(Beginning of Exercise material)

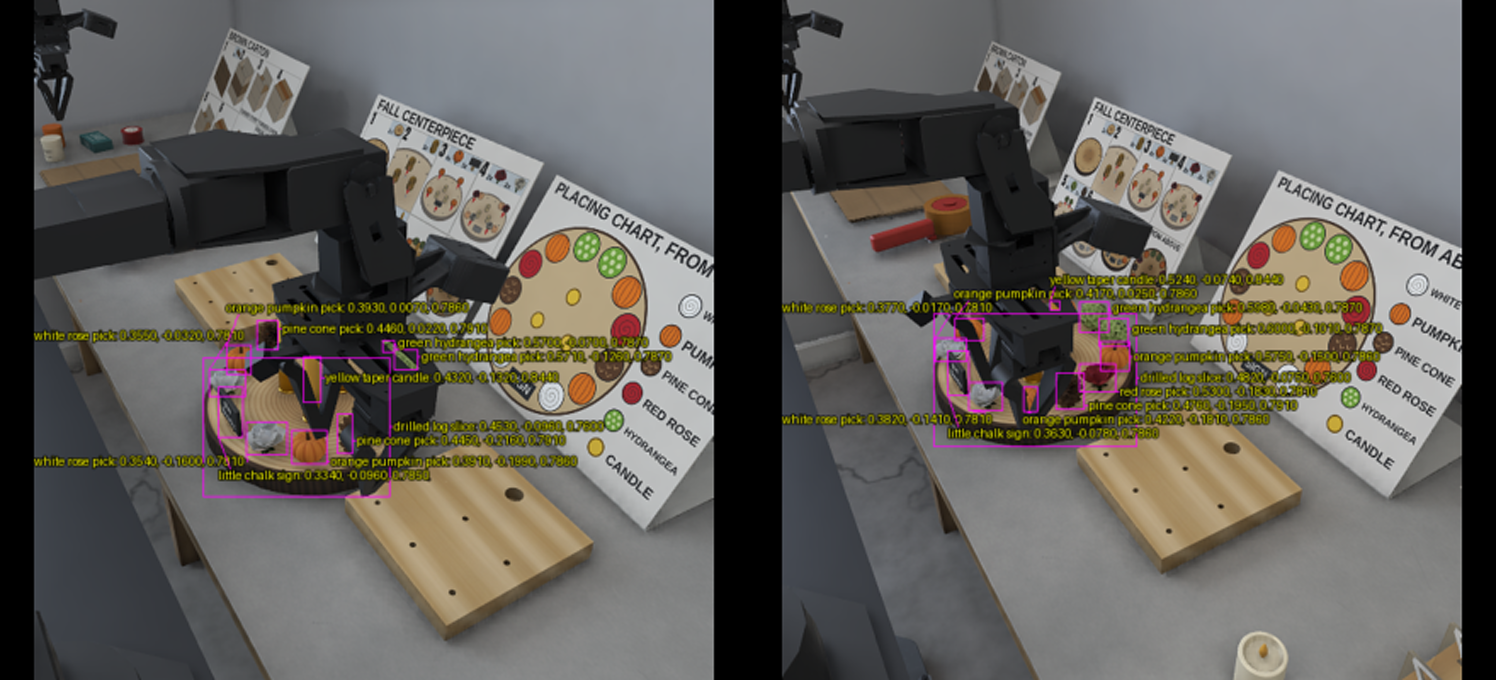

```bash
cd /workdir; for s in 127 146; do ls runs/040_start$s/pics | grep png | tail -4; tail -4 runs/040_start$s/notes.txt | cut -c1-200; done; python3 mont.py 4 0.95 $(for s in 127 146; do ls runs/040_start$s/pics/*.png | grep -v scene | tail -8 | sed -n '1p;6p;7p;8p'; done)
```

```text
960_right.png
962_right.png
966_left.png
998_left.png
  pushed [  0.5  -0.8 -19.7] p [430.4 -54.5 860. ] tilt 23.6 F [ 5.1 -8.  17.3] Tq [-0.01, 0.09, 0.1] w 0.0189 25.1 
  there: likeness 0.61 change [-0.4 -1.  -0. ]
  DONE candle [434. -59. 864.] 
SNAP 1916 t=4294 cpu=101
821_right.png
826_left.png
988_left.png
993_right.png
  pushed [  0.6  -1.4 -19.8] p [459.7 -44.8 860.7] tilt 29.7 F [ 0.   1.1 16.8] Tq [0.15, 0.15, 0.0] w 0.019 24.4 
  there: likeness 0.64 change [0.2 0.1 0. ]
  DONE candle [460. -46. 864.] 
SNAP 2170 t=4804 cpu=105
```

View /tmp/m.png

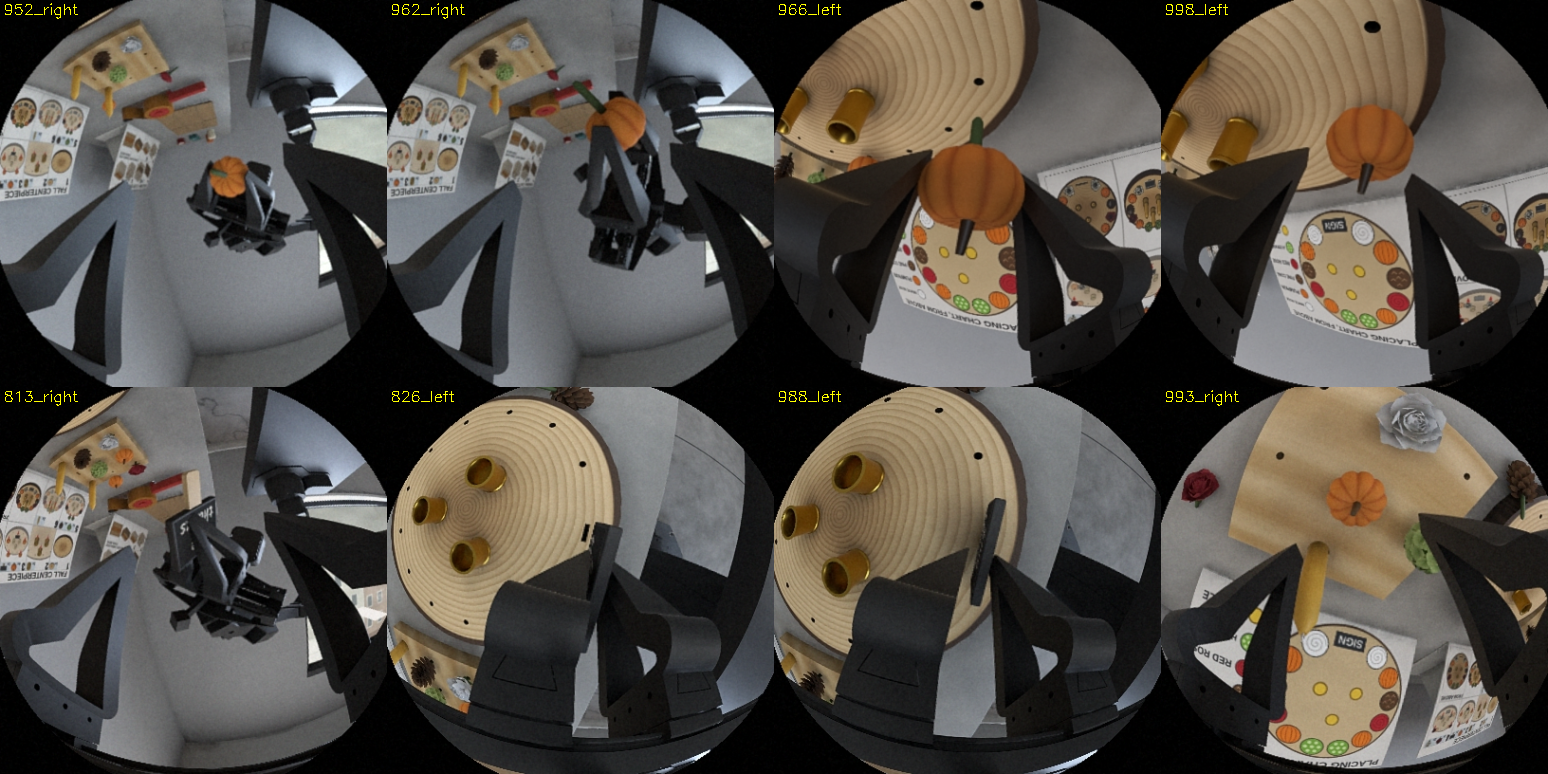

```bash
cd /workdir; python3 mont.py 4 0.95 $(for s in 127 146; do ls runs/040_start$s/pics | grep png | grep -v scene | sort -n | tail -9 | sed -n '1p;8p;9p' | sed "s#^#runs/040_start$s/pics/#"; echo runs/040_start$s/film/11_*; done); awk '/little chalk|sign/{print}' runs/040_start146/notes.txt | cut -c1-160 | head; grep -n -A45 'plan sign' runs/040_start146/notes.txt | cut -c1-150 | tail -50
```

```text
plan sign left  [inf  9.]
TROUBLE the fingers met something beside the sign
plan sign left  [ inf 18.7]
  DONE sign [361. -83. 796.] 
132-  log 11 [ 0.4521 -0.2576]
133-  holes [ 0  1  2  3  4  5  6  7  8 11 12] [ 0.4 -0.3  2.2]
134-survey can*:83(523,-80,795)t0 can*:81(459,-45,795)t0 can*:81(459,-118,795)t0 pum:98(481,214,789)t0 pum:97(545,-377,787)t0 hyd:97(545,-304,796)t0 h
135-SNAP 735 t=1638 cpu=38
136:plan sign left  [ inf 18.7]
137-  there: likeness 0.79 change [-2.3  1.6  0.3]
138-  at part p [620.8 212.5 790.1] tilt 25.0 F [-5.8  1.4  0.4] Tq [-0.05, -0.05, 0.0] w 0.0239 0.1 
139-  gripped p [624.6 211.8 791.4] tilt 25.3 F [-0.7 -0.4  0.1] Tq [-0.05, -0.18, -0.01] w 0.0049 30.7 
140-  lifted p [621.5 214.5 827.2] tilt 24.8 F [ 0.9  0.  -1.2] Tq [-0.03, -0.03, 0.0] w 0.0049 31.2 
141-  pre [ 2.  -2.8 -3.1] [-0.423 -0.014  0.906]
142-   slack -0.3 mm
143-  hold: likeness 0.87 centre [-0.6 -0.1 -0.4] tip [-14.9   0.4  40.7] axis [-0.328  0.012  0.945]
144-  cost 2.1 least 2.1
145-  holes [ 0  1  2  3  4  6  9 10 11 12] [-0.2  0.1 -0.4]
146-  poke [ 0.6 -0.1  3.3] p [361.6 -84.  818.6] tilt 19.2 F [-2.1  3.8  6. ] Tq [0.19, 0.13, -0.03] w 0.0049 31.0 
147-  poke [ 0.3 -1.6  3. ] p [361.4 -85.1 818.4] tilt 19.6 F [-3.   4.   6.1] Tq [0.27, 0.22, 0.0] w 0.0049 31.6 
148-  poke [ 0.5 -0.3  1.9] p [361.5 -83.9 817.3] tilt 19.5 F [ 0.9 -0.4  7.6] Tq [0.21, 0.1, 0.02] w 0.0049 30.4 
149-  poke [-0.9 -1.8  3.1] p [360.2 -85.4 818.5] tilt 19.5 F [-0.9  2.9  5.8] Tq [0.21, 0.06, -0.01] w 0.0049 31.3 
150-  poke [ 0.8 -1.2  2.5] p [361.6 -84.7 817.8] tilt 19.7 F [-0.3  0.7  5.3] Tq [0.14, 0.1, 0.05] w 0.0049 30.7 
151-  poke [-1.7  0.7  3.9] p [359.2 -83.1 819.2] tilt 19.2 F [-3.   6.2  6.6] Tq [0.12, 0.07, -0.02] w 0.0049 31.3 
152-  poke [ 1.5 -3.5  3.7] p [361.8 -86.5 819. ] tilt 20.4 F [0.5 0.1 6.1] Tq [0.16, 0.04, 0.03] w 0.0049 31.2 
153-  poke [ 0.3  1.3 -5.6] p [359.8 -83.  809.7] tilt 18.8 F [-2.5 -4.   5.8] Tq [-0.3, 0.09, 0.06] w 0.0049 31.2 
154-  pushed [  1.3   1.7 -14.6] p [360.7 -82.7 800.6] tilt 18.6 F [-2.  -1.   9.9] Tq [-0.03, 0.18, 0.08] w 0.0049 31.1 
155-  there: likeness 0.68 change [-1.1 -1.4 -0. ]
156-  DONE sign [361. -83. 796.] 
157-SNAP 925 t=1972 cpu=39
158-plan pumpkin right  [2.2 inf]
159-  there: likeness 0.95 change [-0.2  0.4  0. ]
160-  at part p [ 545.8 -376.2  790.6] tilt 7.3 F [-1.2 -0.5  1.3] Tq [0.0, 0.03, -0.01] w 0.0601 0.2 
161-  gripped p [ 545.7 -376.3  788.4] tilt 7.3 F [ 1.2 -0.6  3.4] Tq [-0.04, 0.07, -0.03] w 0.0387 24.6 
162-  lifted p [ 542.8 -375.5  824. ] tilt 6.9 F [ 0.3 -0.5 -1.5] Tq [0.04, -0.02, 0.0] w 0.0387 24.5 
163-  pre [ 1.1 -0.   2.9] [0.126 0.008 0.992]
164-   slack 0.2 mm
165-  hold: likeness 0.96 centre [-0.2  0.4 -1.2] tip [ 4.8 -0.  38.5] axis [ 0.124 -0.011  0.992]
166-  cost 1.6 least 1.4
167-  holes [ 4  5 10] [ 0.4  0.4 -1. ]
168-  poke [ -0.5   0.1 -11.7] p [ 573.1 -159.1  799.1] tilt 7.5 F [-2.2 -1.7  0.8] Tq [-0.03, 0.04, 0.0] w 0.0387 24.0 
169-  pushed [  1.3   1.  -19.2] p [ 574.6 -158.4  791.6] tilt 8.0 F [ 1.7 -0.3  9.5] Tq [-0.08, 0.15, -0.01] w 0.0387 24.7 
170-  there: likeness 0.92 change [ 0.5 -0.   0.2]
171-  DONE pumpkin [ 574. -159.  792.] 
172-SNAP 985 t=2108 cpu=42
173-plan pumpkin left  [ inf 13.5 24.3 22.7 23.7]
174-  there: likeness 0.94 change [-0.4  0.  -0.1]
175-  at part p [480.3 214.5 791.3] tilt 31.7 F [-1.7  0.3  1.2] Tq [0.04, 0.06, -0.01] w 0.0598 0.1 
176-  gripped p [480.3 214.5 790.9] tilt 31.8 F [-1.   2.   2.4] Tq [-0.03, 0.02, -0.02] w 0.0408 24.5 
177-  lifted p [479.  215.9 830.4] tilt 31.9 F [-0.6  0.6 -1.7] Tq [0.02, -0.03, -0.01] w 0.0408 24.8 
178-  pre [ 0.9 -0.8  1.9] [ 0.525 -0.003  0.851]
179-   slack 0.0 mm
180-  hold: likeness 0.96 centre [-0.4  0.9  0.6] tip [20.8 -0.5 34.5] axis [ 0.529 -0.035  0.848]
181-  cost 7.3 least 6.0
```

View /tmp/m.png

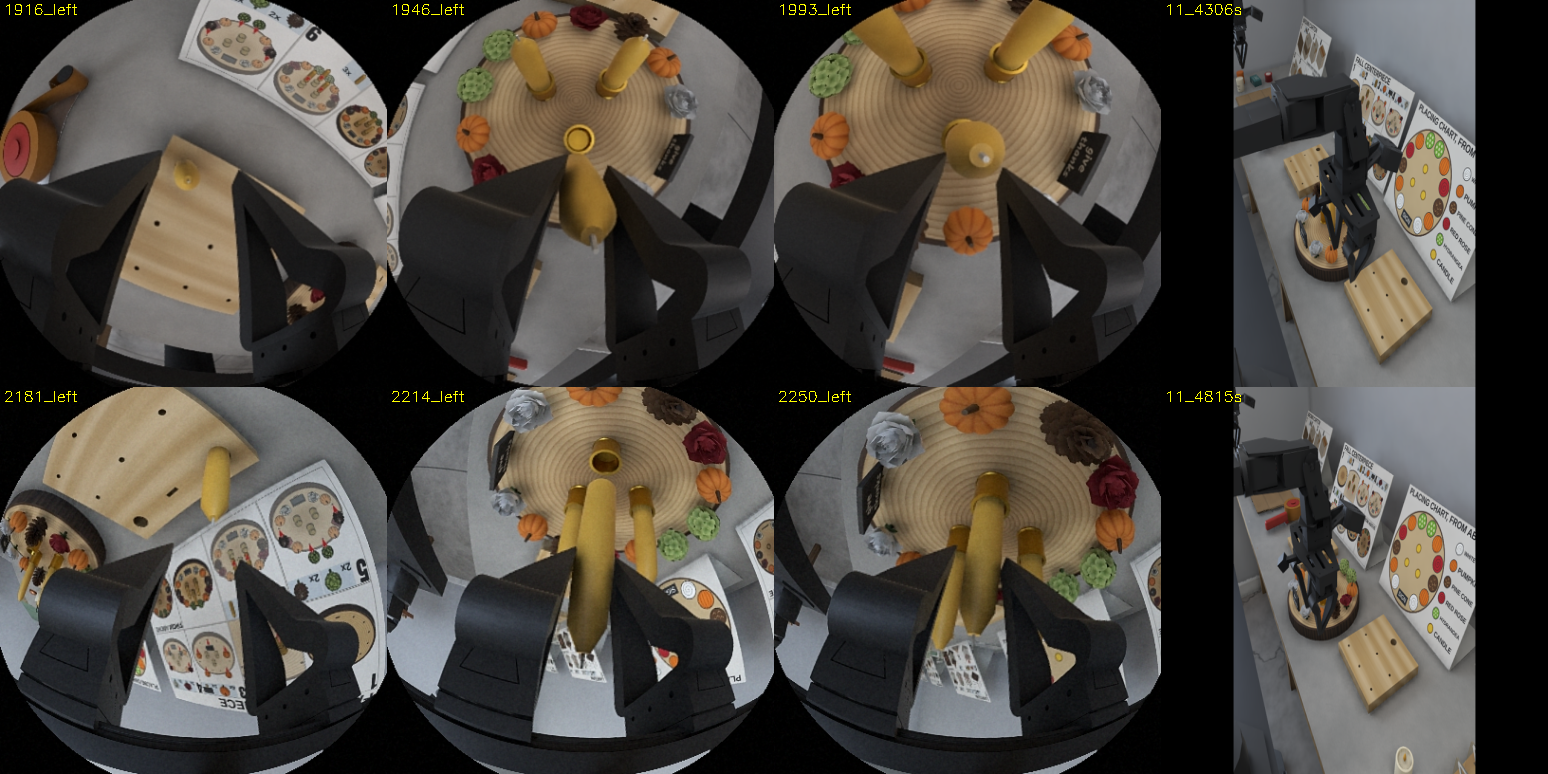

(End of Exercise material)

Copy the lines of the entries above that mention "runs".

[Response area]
cd /workdir; for s in 127 146; do ls runs/040_start$s/pics | grep png | tail -4; tail -4 runs/040_start$s/notes.txt | cut -c1-200; done; python3 mont.py 4 0.95 $(for s in 127 146; do ls runs/040_start$s/pics/*.png | grep -v scene | tail -8 | sed -n '1p;6p;7p;8p'; done)
cd /workdir; python3 mont.py 4 0.95 $(for s in 127 146; do ls runs/040_start$s/pics | grep png | grep -v scene | sort -n | tail -9 | sed -n '1p;8p;9p' | sed "s#^#runs/040_start$s/pics/#"; echo runs/040_start$s/film/11_*; done); awk '/little chalk|sign/{print}' runs/040_start146/notes.txt | cut -c1-160 | head; grep -n -A45 'plan sign' runs/040_start146/notes.txt | cut -c1-150 | tail -50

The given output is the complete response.